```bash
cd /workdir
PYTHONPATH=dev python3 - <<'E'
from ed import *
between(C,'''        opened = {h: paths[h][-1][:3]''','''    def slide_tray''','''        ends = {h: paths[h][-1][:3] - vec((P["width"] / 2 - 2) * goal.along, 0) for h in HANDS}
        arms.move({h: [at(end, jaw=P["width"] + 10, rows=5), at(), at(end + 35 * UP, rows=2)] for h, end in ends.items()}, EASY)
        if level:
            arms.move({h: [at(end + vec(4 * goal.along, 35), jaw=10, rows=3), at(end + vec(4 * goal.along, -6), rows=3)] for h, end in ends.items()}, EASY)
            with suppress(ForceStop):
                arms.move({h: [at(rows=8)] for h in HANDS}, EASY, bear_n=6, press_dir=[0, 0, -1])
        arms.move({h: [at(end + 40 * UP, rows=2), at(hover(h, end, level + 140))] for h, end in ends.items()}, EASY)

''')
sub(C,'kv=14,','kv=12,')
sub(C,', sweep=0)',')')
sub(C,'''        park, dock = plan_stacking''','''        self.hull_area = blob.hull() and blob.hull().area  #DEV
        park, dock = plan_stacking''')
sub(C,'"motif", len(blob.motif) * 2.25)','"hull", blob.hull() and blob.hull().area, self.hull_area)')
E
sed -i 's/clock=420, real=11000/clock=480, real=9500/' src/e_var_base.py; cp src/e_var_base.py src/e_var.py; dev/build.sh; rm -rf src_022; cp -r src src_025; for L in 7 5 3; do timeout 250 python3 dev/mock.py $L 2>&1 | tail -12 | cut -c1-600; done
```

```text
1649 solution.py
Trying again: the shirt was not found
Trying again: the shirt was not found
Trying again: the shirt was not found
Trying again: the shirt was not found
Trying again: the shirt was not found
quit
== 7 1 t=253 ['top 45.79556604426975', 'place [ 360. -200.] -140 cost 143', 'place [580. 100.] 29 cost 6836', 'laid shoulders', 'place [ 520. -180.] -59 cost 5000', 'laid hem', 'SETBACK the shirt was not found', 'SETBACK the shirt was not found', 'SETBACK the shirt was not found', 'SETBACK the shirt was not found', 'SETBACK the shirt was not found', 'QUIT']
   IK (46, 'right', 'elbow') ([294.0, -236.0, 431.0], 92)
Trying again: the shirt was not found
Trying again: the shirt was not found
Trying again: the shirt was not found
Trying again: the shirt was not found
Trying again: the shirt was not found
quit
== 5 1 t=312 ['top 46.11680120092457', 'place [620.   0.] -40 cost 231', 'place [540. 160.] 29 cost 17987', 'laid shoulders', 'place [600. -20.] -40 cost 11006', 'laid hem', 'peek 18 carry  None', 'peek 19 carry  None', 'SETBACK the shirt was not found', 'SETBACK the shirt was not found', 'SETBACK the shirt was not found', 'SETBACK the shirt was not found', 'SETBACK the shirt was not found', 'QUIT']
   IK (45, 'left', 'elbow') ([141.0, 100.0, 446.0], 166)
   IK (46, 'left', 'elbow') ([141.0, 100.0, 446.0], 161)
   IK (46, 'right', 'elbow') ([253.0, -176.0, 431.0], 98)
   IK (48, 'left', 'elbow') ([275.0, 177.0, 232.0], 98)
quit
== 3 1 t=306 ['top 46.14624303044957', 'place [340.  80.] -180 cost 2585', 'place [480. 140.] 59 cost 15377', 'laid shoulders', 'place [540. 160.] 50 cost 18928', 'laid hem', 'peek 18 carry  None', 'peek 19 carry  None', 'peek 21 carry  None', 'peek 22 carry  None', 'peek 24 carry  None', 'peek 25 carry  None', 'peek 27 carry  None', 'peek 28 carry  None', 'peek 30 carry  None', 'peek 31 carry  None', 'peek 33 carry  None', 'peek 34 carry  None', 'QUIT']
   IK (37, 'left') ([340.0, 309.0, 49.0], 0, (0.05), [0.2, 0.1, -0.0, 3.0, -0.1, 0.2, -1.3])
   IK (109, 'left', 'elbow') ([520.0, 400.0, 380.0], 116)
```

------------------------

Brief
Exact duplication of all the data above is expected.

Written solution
```bash
cd /workdir
PYTHONPATH=dev python3 - <<'E'
from ed import *
between(C,'''        opened = {h: paths[h][-1][:3]''','''    def slide_tray''','''        ends = {h: paths[h][-1][:3] - vec((P["width"] / 2 - 2) * goal.along, 0) for h in HANDS}
        arms.move({h: [at(end, jaw=P["width"] + 10, rows=5), at(), at(end + 35 * UP, rows=2)] for h, end in ends.items()}, EASY)
        if level:
            arms.move({h: [at(end + vec(4 * goal.along, 35), jaw=10, rows=3), at(end + vec(4 * goal.along, -6), rows=3)] for h, end in ends.items()}, EASY)
            with suppress(ForceStop):
                arms.move({h: [at(rows=8)] for h in HANDS}, EASY, bear_n=6, press_dir=[0, 0, -1])
        arms.move({h: [at(end + 40 * UP, rows=2), at(hover(h, end, level + 140))] for h, end in ends.items()}, EASY)

''')
sub(C,'kv=14,','kv=12,')
sub(C,', sweep=0)',')')
sub(C,'''        park, dock = plan_stacking''','''        self.hull_area = blob.hull() and blob.hull().area  #DEV
        park, dock = plan_stacking''')
sub(C,'"motif", len(blob.motif) * 2.25)','"hull", blob.hull() and blob.hull().area, self.hull_area)')
E
sed -i 's/clock=420, real=11000/clock=480, real=9500/' src/e_var_base.py; cp src/e_var_base.py src/e_var.py; dev/build.sh; rm -rf src_022; cp -r src src_025; for L in 7 5 3; do timeout 250 python3 dev/mock.py $L 2>&1 | tail -12 | cut -c1-600; done
```

```text
1649 solution.py
Trying again: the shirt was not found
Trying again: the shirt was not found
Trying again: the shirt was not found
Trying again: the shirt was not found
Trying again: the shirt was not found
quit
== 7 1 t=253 ['top 45.79556604426975', 'place [ 360. -200.] -140 cost 143', 'place [580. 100.] 29 cost 6836', 'laid shoulders', 'place [ 520. -180.] -59 cost 5000', 'laid hem', 'SETBACK the shirt was not found', 'SETBACK the shirt was not found', 'SETBACK the shirt was not found', 'SETBACK the shirt was not found', 'SETBACK the shirt was not found', 'QUIT']
   IK (46, 'right', 'elbow') ([294.0, -236.0, 431.0], 92)
Trying again: the shirt was not found
Trying again: the shirt was not found
Trying again: the shirt was not found
Trying again: the shirt was not found
Trying again: the shirt was not found
quit
== 5 1 t=312 ['top 46.11680120092457', 'place [620.   0.] -40 cost 231', 'place [540. 160.] 29 cost 17987', 'laid shoulders', 'place [600. -20.] -40 cost 11006', 'laid hem', 'peek 18 carry  None', 'peek 19 carry  None', 'SETBACK the shirt was not found', 'SETBACK the shirt was not found', 'SETBACK the shirt was not found', 'SETBACK the shirt was not found', 'SETBACK the shirt was not found', 'QUIT']
   IK (45, 'left', 'elbow') ([141.0, 100.0, 446.0], 166)
   IK (46, 'left', 'elbow') ([141.0, 100.0, 446.0], 161)
   IK (46, 'right', 'elbow') ([253.0, -176.0, 431.0], 98)
   IK (48, 'left', 'elbow') ([275.0, 177.0, 232.0], 98)
quit
== 3 1 t=306 ['top 46.14624303044957', 'place [340.  80.] -180 cost 2585', 'place [480. 140.] 59 cost 15377', 'laid shoulders', 'place [540. 160.] 50 cost 18928', 'laid hem', 'peek 18 carry  None', 'peek 19 carry  None', 'peek 21 carry  None', 'peek 22 carry  None', 'peek 24 carry  None', 'peek 25 carry  None', 'peek 27 carry  None', 'peek 28 carry  None', 'peek 30 carry  None', 'peek 31 carry  None', 'peek 33 carry  None', 'peek 34 carry  None', 'QUIT']
   IK (37, 'left') ([340.0, 309.0, 49.0], 0, (0.05), [0.2, 0.1, -0.0, 3.0, -0.1, 0.2, -1.3])
   IK (109, 'left', 'elbow') ([520.0, 400.0, 380.0], 116)
```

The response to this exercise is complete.